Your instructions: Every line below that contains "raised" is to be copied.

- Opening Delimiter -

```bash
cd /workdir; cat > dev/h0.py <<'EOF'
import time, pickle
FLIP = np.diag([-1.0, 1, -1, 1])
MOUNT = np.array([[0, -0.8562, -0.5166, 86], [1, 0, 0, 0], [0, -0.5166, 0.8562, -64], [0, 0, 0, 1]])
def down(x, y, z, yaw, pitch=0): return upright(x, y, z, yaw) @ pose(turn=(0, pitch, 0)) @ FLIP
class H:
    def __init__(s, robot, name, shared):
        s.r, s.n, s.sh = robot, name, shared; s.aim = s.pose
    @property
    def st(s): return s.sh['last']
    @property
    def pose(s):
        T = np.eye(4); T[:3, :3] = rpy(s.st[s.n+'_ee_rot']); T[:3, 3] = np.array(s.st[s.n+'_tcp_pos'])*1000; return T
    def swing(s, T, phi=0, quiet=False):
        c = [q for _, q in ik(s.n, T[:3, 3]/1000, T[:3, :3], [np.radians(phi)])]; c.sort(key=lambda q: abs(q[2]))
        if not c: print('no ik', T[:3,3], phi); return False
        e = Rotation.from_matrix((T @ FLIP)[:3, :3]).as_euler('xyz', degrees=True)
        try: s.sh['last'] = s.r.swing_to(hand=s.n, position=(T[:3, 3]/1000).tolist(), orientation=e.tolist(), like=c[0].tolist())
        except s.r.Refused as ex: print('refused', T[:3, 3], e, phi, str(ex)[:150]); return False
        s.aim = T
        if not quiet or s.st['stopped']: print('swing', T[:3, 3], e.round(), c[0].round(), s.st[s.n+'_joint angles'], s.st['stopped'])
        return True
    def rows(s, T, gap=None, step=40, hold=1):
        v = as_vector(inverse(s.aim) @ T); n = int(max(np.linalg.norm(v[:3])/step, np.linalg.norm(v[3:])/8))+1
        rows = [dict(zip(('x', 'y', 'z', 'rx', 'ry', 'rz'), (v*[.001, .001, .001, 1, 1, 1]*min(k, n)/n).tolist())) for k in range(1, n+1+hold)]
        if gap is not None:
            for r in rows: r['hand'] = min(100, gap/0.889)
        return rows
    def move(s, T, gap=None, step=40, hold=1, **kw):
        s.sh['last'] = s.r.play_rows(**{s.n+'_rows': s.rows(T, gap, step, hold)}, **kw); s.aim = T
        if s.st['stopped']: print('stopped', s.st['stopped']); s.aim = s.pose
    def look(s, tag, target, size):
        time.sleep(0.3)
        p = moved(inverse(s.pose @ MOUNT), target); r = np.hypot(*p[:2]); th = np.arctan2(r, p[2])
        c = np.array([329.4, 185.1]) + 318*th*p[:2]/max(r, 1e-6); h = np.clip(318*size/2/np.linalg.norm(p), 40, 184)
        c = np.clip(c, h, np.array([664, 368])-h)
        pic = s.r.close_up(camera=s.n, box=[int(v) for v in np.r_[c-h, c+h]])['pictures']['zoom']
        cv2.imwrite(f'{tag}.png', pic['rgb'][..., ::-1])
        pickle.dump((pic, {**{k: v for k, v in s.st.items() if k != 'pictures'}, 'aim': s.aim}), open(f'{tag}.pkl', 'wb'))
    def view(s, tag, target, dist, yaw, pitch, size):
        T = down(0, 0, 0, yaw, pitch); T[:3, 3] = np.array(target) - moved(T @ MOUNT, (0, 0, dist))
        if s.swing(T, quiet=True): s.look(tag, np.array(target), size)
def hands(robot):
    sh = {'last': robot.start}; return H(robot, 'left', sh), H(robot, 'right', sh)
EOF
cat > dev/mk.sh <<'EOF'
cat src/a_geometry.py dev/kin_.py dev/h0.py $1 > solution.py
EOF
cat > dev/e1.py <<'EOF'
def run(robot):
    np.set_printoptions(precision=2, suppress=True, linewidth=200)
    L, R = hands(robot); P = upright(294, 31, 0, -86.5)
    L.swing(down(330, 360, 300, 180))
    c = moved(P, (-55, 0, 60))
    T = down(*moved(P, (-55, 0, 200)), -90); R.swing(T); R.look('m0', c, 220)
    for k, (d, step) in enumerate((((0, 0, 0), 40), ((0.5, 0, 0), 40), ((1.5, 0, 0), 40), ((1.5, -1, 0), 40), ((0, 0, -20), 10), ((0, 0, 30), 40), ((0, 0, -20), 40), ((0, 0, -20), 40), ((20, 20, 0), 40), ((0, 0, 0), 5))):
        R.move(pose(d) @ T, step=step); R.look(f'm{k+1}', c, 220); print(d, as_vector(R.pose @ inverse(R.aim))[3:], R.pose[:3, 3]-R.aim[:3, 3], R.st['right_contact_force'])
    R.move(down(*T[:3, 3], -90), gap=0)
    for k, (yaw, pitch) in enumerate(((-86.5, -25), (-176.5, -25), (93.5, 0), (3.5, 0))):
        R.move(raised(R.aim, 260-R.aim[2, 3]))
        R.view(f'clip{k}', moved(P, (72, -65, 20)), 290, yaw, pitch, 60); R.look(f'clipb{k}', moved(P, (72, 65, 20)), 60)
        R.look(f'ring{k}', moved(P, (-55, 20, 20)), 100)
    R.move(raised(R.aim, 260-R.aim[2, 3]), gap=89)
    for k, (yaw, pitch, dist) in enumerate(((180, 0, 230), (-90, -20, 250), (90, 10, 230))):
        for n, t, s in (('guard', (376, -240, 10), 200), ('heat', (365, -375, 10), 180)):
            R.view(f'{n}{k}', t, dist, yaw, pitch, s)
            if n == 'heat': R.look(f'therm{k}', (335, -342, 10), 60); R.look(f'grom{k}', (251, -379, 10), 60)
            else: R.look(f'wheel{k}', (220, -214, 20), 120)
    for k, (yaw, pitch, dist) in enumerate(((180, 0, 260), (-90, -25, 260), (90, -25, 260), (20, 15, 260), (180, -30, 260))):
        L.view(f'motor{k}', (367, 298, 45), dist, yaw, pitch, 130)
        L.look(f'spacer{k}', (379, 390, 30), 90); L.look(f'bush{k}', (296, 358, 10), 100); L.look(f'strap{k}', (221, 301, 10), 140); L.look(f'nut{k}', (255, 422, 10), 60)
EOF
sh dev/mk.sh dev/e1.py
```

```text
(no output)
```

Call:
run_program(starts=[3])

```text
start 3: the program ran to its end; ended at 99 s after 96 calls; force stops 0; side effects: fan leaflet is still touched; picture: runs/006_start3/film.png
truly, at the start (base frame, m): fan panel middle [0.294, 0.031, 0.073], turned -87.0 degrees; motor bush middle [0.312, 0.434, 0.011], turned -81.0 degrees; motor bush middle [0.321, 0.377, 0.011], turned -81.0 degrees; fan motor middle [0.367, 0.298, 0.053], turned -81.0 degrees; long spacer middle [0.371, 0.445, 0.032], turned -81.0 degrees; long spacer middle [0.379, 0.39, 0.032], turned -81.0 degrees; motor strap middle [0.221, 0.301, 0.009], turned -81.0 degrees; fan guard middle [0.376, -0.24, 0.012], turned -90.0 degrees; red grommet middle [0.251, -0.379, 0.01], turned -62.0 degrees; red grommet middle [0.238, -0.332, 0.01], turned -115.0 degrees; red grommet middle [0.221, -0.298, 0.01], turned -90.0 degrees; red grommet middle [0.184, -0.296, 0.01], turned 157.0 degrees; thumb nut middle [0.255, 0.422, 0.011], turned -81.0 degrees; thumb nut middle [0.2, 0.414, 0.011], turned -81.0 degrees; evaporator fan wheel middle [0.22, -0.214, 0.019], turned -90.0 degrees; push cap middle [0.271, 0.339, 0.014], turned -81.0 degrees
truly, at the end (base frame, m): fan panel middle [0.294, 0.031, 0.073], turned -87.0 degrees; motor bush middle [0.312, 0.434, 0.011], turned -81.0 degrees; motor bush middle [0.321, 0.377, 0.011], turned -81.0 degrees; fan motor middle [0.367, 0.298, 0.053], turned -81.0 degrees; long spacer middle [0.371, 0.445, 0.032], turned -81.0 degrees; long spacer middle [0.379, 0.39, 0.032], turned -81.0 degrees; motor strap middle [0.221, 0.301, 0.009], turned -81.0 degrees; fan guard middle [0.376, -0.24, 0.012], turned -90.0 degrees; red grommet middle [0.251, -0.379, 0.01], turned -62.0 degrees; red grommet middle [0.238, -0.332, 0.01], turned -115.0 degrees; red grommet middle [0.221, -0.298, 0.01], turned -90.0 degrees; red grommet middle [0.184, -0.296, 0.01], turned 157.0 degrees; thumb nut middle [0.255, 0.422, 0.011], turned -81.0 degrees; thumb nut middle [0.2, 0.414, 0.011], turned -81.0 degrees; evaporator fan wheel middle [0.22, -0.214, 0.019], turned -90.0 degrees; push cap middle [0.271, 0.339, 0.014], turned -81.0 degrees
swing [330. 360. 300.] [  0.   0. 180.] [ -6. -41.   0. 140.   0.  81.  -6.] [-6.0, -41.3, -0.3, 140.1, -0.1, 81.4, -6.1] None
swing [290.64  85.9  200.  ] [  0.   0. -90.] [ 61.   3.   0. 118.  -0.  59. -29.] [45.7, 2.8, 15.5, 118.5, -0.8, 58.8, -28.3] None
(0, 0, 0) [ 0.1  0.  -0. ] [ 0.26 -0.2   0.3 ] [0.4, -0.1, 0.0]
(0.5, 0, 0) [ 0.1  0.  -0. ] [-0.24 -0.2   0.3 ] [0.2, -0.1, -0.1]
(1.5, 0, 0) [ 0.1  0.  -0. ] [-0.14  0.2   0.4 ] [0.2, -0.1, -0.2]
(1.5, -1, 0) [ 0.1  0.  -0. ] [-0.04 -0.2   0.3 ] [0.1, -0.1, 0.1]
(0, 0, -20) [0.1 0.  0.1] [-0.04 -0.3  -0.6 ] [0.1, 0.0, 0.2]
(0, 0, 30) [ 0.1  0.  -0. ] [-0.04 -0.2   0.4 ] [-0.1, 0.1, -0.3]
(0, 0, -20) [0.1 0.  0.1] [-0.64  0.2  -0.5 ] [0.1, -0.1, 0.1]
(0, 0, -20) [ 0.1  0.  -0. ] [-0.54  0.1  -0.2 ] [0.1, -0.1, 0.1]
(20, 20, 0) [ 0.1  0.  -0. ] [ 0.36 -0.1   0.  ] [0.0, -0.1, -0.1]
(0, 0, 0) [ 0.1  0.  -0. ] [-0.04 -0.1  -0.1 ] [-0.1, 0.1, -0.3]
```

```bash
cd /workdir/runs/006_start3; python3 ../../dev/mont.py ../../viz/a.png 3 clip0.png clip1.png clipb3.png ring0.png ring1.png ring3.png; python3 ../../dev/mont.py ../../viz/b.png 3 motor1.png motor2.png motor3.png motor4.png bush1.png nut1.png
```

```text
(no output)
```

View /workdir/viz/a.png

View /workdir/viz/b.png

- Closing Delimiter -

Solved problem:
        R.move(raised(R.aim, 260-R.aim[2, 3]))
    R.move(raised(R.aim, 260-R.aim[2, 3]), gap=89)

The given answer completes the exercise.